Il y a indéniablement un effort considérable porté sur l’intensité du jeu et l’articulation.

Les Tchalik semblent avoir mûrement médité ces trois quatuors, ce qui fait de leur interprétation une sorte de nouvelle perspective : c’est à la fois possible chez Mozart mais requiert certainement beaucoup de travail.

Le Menuetto Allegretto est presque un peu trop accentué à mon goût , les intentions étant très appuyées. Et en même temps, les Tchaliks impriment une pulsation qui invite à la danse, nous impliquant davantage.

L’adagio nous offre une superbe polyphonie instrumentale, très différente de ce qu’on a l’habitude d’entendre, chaque instrument jouant sa propre partition, presque de façon concertante. Ce n’est pas à ce proprement parler une interprétation à l’unisson mais une vraie petite symphonie.

Cela confère en tout cas un attrait tout different à ce passage, très beau à vrai dire…

Le finale Allegro prend des allures de course-poursuite et une premier thème répétitif se développant de façon très dynamique, voire effrénée : sans doute le petit grain de folie mozartien qui joue pleinement son rôle ici.

Le Quatuor N°22 K589 en Si bémol majeur paraît être un prolongement naturel du précédent. Les quatre instruments se relaient sans cesse pour embellir chaque phrase musicale dans un modèle quasi concertant.
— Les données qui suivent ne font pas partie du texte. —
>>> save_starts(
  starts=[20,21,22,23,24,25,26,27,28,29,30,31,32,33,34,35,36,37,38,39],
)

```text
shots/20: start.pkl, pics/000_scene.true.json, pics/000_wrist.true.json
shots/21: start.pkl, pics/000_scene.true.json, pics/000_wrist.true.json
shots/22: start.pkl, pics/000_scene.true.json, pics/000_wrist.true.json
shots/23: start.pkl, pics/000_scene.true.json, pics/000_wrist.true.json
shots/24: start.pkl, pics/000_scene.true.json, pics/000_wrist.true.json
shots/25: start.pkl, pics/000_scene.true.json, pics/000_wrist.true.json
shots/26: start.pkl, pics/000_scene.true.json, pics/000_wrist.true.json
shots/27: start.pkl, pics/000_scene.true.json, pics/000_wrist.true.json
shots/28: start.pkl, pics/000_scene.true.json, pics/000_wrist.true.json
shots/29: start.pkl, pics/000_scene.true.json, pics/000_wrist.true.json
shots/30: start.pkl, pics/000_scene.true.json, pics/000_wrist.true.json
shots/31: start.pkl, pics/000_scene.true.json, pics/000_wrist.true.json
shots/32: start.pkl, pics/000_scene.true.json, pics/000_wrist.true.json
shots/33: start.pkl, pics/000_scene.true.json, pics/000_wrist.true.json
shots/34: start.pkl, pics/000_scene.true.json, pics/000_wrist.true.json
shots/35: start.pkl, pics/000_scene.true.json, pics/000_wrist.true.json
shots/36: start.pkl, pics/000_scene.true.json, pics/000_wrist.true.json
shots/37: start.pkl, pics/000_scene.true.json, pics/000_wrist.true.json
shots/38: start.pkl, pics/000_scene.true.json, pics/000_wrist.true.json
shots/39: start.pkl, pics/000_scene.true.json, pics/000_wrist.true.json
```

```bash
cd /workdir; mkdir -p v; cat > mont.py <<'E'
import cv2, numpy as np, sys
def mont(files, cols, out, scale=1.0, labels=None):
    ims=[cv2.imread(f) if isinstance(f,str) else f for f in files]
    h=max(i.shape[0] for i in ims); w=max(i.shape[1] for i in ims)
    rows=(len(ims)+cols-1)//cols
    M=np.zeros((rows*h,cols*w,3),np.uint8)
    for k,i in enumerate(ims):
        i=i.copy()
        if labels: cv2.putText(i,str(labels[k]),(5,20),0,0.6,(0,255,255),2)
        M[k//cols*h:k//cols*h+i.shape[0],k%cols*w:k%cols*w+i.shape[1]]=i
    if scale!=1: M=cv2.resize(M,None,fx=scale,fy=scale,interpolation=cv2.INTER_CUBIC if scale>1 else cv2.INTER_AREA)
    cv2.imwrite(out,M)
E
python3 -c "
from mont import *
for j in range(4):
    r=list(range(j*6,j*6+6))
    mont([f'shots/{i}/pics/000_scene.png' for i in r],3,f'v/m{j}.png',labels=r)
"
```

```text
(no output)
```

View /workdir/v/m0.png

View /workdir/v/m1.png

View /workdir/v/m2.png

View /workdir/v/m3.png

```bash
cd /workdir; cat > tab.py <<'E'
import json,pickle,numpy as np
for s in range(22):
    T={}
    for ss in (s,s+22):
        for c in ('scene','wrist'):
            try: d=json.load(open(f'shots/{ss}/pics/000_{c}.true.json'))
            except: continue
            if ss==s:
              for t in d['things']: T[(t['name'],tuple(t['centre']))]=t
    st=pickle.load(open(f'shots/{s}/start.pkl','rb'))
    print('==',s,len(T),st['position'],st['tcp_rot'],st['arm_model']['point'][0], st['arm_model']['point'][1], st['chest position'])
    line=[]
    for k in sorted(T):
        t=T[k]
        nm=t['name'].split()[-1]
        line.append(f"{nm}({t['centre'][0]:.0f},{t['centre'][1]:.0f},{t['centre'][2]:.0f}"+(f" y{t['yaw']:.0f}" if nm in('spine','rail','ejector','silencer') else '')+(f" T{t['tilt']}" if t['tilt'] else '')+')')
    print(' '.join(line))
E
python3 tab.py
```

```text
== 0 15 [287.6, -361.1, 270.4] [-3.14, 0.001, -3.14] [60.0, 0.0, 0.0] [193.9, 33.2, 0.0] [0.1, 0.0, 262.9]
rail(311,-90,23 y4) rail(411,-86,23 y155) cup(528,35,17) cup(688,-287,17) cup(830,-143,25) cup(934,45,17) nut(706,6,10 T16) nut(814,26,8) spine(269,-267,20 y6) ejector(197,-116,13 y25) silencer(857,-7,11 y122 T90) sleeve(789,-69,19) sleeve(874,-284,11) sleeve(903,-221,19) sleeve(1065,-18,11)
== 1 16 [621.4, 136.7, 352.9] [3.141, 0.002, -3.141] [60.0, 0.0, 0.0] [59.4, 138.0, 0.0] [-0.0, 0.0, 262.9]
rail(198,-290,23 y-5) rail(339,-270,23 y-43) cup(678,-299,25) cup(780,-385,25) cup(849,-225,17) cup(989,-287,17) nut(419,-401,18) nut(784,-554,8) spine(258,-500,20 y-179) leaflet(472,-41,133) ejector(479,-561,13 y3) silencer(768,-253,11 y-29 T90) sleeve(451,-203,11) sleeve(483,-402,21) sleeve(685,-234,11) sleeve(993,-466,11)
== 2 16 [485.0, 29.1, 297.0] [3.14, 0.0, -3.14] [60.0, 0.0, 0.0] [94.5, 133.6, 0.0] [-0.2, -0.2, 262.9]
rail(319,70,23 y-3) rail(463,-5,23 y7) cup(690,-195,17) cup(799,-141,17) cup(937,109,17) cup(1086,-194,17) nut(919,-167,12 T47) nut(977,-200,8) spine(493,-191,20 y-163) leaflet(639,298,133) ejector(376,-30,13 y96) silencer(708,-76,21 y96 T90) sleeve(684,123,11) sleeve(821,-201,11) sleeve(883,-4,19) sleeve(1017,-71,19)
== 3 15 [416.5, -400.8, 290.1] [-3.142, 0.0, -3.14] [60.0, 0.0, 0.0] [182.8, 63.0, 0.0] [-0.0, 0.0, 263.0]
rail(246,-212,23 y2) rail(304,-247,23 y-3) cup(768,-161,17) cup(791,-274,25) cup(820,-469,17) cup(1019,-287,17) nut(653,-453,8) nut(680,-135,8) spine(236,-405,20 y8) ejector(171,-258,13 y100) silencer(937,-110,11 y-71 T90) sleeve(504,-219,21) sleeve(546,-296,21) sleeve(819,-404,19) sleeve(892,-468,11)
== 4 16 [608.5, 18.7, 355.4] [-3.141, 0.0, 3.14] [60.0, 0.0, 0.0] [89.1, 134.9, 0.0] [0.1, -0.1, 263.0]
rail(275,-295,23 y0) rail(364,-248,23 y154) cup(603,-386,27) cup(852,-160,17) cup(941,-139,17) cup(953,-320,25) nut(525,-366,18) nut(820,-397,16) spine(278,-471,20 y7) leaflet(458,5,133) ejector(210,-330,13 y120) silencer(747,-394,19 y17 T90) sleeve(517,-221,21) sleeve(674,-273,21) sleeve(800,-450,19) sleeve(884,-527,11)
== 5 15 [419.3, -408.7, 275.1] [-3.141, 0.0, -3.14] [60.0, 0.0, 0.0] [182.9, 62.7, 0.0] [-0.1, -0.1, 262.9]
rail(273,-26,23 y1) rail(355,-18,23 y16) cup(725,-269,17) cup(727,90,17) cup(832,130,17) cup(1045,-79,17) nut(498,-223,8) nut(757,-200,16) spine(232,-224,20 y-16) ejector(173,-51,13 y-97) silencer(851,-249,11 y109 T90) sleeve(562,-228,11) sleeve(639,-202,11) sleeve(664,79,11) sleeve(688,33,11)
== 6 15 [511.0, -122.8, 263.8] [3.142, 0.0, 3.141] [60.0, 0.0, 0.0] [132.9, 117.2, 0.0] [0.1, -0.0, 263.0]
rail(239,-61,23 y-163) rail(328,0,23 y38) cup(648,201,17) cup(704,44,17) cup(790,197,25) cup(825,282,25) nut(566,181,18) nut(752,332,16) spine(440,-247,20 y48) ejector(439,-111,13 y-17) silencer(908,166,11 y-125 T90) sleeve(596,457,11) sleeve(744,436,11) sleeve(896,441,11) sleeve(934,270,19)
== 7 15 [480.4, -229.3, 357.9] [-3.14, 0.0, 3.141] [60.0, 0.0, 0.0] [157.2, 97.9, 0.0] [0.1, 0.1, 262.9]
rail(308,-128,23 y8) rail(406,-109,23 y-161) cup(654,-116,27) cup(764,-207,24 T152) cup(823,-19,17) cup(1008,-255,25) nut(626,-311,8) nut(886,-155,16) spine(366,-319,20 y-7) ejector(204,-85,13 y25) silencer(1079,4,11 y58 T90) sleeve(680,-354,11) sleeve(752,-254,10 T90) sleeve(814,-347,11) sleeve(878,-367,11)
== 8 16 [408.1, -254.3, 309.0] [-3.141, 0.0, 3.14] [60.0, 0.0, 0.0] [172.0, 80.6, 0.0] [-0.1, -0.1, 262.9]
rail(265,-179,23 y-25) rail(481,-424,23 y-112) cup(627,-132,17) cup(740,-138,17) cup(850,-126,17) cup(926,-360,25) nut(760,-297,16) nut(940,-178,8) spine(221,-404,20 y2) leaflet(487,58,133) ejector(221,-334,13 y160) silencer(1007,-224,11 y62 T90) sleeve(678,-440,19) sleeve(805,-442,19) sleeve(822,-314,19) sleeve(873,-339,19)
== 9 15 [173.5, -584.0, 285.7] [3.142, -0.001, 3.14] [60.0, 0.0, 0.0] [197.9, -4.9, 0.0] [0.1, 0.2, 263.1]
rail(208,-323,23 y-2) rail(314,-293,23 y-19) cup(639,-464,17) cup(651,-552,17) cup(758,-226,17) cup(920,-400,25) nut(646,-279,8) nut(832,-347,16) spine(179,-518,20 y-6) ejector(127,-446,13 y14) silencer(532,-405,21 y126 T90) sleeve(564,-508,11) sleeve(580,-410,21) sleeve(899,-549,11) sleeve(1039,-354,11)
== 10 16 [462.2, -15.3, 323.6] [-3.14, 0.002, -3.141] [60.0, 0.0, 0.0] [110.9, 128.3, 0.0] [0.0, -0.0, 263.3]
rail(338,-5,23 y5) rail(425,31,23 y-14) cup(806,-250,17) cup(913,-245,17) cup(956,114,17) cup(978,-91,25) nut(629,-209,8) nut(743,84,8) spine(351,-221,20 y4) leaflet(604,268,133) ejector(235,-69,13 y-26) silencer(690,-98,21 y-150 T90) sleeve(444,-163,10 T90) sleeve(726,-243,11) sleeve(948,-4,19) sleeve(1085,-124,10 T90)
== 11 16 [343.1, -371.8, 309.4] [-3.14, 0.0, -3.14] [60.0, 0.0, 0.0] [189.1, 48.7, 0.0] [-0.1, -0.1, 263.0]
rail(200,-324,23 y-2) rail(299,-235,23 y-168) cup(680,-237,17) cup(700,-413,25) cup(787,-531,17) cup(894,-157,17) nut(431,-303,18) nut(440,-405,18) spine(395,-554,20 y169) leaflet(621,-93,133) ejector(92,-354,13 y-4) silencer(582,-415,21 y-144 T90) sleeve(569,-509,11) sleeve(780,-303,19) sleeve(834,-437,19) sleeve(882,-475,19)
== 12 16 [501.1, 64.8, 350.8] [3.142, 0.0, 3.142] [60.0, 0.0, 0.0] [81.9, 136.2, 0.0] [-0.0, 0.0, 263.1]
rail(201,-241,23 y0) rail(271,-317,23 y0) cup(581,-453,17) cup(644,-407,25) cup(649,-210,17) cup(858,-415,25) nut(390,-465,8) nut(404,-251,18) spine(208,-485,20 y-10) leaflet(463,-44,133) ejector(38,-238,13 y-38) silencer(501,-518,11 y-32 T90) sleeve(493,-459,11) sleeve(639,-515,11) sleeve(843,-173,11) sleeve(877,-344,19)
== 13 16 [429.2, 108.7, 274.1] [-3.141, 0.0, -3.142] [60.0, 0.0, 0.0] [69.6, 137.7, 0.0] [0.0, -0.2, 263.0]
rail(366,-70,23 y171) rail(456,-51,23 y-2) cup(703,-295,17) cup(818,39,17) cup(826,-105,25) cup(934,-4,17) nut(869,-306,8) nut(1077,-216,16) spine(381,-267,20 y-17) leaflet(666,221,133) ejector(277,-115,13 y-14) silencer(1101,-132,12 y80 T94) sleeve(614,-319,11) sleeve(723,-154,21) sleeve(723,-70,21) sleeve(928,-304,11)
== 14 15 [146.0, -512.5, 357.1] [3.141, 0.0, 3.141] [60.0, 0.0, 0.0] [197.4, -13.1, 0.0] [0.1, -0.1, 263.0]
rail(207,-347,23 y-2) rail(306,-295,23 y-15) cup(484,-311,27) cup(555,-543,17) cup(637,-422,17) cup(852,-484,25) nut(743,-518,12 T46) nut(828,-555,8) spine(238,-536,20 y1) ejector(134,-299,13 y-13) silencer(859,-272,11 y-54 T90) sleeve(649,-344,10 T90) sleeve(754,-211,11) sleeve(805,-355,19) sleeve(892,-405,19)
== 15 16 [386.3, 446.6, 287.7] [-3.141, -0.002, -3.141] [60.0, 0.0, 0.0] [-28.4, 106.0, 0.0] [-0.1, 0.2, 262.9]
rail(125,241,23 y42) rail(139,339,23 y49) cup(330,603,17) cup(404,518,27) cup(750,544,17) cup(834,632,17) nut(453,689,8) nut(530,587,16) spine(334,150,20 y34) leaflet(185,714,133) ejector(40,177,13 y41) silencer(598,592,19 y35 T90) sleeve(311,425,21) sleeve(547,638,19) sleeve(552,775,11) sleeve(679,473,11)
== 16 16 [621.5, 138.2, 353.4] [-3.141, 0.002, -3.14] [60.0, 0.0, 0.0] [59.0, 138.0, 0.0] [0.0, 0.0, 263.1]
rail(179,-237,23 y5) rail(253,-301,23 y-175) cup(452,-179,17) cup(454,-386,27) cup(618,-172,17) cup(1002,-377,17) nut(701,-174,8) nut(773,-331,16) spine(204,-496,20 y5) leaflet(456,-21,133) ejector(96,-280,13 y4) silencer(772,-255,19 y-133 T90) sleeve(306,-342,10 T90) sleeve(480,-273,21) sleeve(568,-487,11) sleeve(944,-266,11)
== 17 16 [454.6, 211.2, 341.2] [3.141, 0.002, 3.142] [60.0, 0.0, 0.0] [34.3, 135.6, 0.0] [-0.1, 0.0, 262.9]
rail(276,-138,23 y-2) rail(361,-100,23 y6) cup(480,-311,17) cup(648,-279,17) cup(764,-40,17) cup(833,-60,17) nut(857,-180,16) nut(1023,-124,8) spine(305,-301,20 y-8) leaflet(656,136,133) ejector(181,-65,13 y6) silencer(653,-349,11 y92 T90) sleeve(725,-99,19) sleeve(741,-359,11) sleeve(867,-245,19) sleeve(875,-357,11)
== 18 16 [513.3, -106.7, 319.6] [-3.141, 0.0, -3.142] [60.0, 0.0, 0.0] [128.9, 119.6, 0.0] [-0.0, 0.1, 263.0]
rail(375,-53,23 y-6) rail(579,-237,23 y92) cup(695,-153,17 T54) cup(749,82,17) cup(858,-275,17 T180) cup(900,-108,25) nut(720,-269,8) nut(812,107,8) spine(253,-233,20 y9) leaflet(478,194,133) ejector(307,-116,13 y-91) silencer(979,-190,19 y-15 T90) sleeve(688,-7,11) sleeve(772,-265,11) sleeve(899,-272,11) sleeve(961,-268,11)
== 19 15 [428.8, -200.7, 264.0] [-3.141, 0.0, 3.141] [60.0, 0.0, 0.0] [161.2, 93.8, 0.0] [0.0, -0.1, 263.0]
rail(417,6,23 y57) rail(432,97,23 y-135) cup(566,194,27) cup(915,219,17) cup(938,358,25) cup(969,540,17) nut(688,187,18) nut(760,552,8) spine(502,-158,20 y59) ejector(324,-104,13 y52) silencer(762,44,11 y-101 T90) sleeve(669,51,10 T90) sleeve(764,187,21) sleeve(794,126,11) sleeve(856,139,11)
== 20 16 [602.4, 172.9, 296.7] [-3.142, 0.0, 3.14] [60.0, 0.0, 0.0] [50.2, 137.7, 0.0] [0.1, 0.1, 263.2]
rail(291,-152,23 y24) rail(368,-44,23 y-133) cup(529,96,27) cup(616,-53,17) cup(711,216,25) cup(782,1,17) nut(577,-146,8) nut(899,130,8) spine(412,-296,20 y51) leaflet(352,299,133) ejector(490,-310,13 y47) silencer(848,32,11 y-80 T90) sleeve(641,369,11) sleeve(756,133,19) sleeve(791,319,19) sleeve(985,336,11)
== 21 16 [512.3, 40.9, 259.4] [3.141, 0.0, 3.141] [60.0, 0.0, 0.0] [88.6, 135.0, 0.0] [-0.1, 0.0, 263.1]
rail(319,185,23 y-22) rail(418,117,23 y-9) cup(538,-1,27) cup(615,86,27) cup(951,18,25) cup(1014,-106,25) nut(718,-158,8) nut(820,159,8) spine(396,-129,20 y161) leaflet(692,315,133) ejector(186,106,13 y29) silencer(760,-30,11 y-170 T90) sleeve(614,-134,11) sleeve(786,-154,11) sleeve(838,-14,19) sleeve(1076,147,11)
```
Le violoncelle acquiert un rôle plus important que dans les deux premiers quatuors. Le commanditaire (Frédéric Guillaume II) de ce quatuor «Prussien» était d’ailleurs un violoncelliste.

Il y a beaucoup d’engagement chez les Tchalik, même dans le Menuetto où les coups d’archet sont plus marqués, le violoncelle sans doute aussi moins timide que dans bon nombre d’autres enregistrements de cette œuvre. Le contraste est ainsi plus évident entre les différents pupitres, autorisant aussi une plus grande spontanéité et une meilleure transparence.

L’Allegro assai final est tout aussi énergique, et achève de nous convaincre.

L’engagement sans faille, la qualité des ornements, la respiration, et la vivacité qu’apporte le quatuor franco-russe à ces trois œuvres permettent un certain renouveau, une sorte de fraîcheur qui permet de les rendre encore plus modernes ou intemporelles.

Un Grand Frisson assurément !

  • Titre : Mozart – Quatuor Tchalik.
  • Artistes : Gabriel Tchalik (violon), Louise Tchalik (violon), Sarah Tchalik (alto), Marc Tchalik (violoncelle).
  • Format: PCM 24 bit, 88,2 kHz.
  • Ingénieur du son: nc.
  • Editeur/Label: Alkonost Classic.
  • Année: 2024.
  • Genre: Classique.
  • Intérêt du format HD (Exceptionnel, Réel, Discutable): Discutable.